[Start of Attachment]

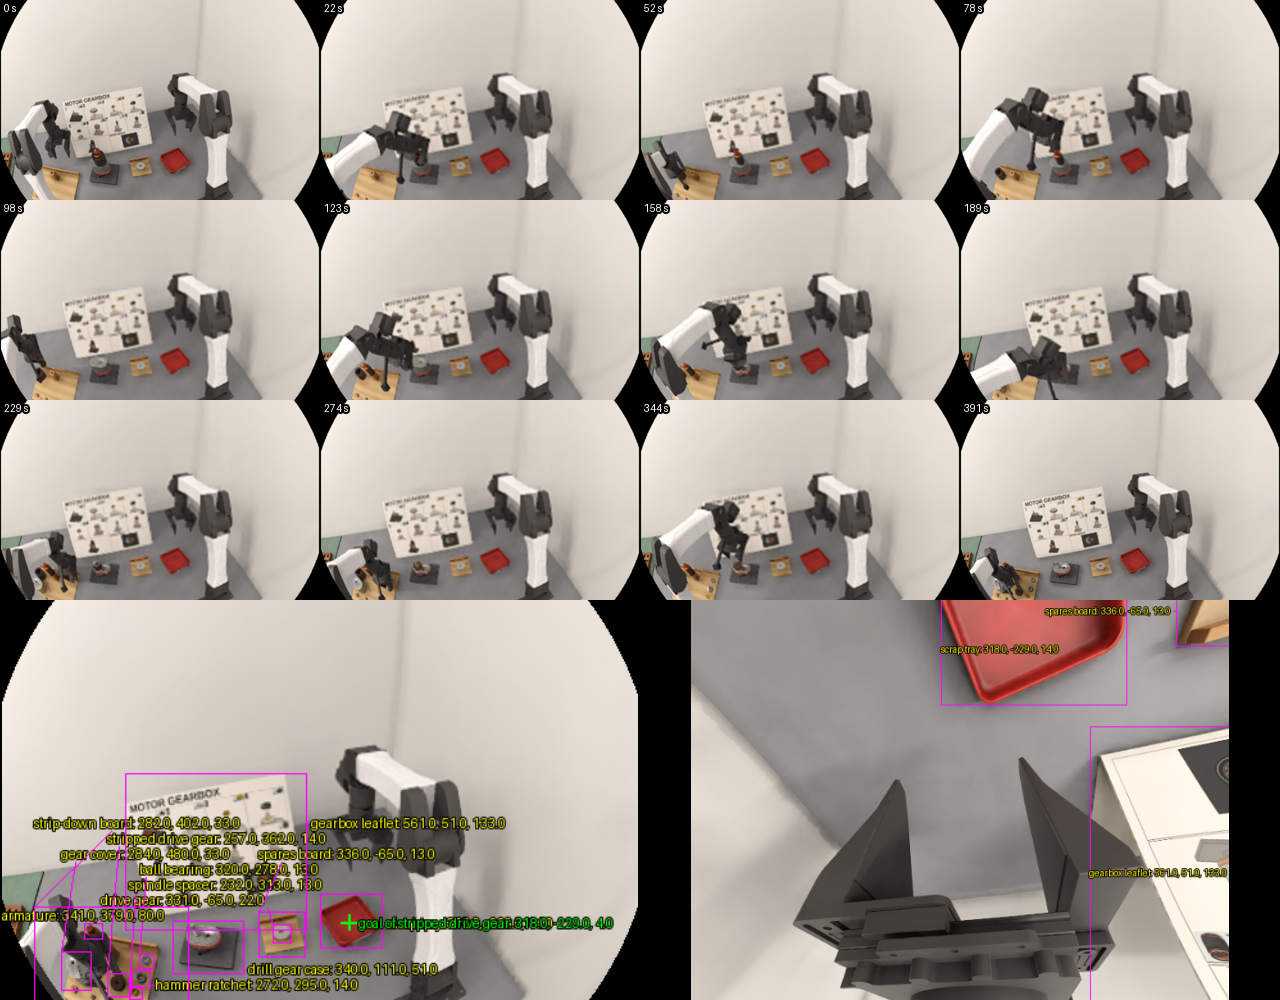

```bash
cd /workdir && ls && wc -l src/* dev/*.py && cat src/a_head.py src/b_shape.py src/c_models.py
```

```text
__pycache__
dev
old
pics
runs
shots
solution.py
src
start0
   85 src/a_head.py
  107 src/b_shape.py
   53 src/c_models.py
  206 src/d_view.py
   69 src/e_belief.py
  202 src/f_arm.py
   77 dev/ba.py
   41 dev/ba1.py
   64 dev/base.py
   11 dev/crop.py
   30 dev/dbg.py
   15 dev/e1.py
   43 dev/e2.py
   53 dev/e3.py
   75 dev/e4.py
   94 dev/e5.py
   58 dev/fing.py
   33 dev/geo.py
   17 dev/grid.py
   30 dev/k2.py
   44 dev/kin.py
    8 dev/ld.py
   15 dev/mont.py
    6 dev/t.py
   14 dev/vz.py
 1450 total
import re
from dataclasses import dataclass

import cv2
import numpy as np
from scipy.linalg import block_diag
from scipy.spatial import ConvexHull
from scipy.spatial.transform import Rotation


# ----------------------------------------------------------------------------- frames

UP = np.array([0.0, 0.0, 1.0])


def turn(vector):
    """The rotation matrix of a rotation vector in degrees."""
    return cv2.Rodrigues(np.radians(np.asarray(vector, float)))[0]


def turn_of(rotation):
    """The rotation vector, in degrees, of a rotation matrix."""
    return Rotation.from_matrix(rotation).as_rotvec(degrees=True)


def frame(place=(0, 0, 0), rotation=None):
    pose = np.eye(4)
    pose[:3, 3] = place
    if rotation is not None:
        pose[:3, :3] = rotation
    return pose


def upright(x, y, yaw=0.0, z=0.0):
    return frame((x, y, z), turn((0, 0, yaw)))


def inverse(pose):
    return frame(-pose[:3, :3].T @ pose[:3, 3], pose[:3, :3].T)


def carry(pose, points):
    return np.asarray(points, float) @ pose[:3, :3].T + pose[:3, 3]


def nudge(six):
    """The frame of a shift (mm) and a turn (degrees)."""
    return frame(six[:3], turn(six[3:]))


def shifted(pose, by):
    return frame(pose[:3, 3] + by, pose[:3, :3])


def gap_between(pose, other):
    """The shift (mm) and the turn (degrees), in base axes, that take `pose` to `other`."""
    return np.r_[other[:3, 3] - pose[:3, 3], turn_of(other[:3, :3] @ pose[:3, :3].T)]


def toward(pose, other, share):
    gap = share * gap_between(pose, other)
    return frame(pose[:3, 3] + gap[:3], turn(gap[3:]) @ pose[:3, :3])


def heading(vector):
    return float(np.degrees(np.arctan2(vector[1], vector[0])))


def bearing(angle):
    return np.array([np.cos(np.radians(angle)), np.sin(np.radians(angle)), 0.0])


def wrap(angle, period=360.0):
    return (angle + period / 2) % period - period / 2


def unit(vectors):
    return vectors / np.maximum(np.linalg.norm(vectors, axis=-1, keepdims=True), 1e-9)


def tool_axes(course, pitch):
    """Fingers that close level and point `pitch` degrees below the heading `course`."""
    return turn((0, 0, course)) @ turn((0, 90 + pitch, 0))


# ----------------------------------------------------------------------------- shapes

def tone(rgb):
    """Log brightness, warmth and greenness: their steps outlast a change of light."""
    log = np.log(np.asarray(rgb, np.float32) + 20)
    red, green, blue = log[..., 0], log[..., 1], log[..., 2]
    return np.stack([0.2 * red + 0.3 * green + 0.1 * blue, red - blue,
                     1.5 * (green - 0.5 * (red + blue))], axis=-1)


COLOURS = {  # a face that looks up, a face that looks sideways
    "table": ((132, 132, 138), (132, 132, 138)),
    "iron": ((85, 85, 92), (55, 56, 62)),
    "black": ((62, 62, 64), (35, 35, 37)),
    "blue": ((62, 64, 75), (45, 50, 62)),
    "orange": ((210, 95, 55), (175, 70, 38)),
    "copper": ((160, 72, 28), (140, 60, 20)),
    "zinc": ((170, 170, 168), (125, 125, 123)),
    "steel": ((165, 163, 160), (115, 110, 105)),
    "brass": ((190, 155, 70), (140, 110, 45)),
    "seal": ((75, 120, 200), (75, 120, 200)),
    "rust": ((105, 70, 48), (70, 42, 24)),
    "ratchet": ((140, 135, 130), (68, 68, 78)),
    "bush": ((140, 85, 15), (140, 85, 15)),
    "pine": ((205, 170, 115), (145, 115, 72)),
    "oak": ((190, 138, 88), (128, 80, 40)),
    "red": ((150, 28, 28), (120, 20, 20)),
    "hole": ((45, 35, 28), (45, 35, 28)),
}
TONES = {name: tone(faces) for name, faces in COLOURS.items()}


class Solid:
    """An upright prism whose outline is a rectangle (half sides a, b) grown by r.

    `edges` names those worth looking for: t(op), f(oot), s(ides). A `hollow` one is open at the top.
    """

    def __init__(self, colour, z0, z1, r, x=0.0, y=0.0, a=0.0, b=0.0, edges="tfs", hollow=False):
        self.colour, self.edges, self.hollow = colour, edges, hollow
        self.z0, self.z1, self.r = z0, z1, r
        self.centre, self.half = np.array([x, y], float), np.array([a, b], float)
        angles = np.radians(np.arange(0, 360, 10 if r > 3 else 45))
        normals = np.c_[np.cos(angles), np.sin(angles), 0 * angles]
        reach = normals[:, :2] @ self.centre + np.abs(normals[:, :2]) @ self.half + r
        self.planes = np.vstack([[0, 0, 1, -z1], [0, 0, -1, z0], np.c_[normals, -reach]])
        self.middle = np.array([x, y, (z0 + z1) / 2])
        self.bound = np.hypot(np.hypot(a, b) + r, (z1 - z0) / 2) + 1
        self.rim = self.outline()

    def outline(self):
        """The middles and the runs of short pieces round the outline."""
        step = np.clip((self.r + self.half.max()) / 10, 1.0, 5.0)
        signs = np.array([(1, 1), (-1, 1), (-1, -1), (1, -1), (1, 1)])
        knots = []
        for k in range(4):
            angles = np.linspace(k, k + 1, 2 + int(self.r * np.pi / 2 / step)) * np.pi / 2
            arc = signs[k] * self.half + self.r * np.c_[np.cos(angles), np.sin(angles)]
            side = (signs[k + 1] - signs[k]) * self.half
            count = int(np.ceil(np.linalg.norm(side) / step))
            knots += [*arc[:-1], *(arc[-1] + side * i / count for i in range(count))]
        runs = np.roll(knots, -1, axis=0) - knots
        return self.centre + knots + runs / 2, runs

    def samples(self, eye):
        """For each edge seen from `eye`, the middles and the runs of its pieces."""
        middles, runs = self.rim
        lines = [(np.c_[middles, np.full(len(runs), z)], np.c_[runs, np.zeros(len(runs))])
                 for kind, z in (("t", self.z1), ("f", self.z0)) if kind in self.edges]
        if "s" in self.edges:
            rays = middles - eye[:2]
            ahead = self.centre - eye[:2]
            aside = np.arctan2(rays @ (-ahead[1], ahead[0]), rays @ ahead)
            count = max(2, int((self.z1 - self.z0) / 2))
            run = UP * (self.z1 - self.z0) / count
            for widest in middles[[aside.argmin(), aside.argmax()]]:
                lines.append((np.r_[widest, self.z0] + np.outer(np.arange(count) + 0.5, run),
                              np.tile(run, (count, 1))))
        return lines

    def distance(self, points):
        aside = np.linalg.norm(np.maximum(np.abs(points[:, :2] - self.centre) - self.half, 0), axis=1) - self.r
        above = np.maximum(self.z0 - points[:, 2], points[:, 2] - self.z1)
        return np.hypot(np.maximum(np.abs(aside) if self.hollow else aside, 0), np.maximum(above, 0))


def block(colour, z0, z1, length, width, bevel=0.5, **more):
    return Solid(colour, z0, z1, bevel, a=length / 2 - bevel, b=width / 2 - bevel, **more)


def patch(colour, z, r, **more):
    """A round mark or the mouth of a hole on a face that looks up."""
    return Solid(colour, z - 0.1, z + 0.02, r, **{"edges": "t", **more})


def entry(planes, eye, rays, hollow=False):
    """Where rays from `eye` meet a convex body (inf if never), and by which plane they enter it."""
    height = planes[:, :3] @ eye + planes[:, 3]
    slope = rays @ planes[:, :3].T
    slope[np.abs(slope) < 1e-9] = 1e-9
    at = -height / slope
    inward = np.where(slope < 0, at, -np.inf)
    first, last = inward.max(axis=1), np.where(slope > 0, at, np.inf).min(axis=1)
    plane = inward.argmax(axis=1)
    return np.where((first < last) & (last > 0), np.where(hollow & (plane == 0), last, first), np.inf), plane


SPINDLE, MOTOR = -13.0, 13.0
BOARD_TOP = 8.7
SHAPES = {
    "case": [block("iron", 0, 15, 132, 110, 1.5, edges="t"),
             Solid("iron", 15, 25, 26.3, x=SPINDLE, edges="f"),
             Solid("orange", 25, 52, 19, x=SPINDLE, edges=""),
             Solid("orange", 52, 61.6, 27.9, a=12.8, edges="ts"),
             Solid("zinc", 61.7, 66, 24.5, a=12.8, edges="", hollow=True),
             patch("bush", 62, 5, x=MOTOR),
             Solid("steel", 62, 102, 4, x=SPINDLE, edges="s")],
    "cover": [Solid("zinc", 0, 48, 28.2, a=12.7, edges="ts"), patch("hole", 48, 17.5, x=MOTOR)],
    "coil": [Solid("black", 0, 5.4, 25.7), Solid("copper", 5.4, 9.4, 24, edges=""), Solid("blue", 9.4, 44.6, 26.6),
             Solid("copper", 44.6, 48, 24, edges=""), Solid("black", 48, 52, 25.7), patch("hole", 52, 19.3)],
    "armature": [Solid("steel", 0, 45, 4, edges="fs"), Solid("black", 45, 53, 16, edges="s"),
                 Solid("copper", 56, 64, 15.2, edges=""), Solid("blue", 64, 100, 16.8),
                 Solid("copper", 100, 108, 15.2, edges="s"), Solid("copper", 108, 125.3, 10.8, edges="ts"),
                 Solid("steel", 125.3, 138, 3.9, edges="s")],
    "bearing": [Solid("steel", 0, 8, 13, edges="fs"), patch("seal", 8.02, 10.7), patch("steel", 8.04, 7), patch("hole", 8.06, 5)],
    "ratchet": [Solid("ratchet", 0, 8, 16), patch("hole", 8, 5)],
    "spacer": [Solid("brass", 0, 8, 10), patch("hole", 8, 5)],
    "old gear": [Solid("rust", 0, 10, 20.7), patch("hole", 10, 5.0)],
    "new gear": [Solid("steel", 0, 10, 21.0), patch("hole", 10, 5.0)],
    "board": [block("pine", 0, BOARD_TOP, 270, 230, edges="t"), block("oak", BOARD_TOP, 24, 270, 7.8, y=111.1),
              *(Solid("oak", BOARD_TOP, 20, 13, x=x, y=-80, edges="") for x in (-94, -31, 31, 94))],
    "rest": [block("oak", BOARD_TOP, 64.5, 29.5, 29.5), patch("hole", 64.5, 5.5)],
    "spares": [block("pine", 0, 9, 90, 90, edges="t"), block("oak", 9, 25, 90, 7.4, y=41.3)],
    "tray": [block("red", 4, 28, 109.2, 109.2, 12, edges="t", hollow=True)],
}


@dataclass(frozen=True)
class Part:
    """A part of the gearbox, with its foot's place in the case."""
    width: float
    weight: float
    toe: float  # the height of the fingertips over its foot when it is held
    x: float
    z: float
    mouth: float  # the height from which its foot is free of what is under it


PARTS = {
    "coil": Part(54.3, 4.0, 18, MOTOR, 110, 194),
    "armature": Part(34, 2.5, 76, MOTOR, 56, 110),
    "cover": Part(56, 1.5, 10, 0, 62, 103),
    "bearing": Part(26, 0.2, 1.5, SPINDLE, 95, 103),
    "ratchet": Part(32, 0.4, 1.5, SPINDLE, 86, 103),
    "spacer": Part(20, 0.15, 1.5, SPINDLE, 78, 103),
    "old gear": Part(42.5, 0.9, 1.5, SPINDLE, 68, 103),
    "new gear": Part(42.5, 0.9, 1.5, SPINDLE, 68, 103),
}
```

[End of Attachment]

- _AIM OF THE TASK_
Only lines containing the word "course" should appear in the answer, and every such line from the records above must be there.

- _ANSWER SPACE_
def tool_axes(course, pitch):
    """Fingers that close level and point `pitch` degrees below the heading `course`."""
    return turn((0, 0, course)) @ turn((0, 90 + pitch, 0))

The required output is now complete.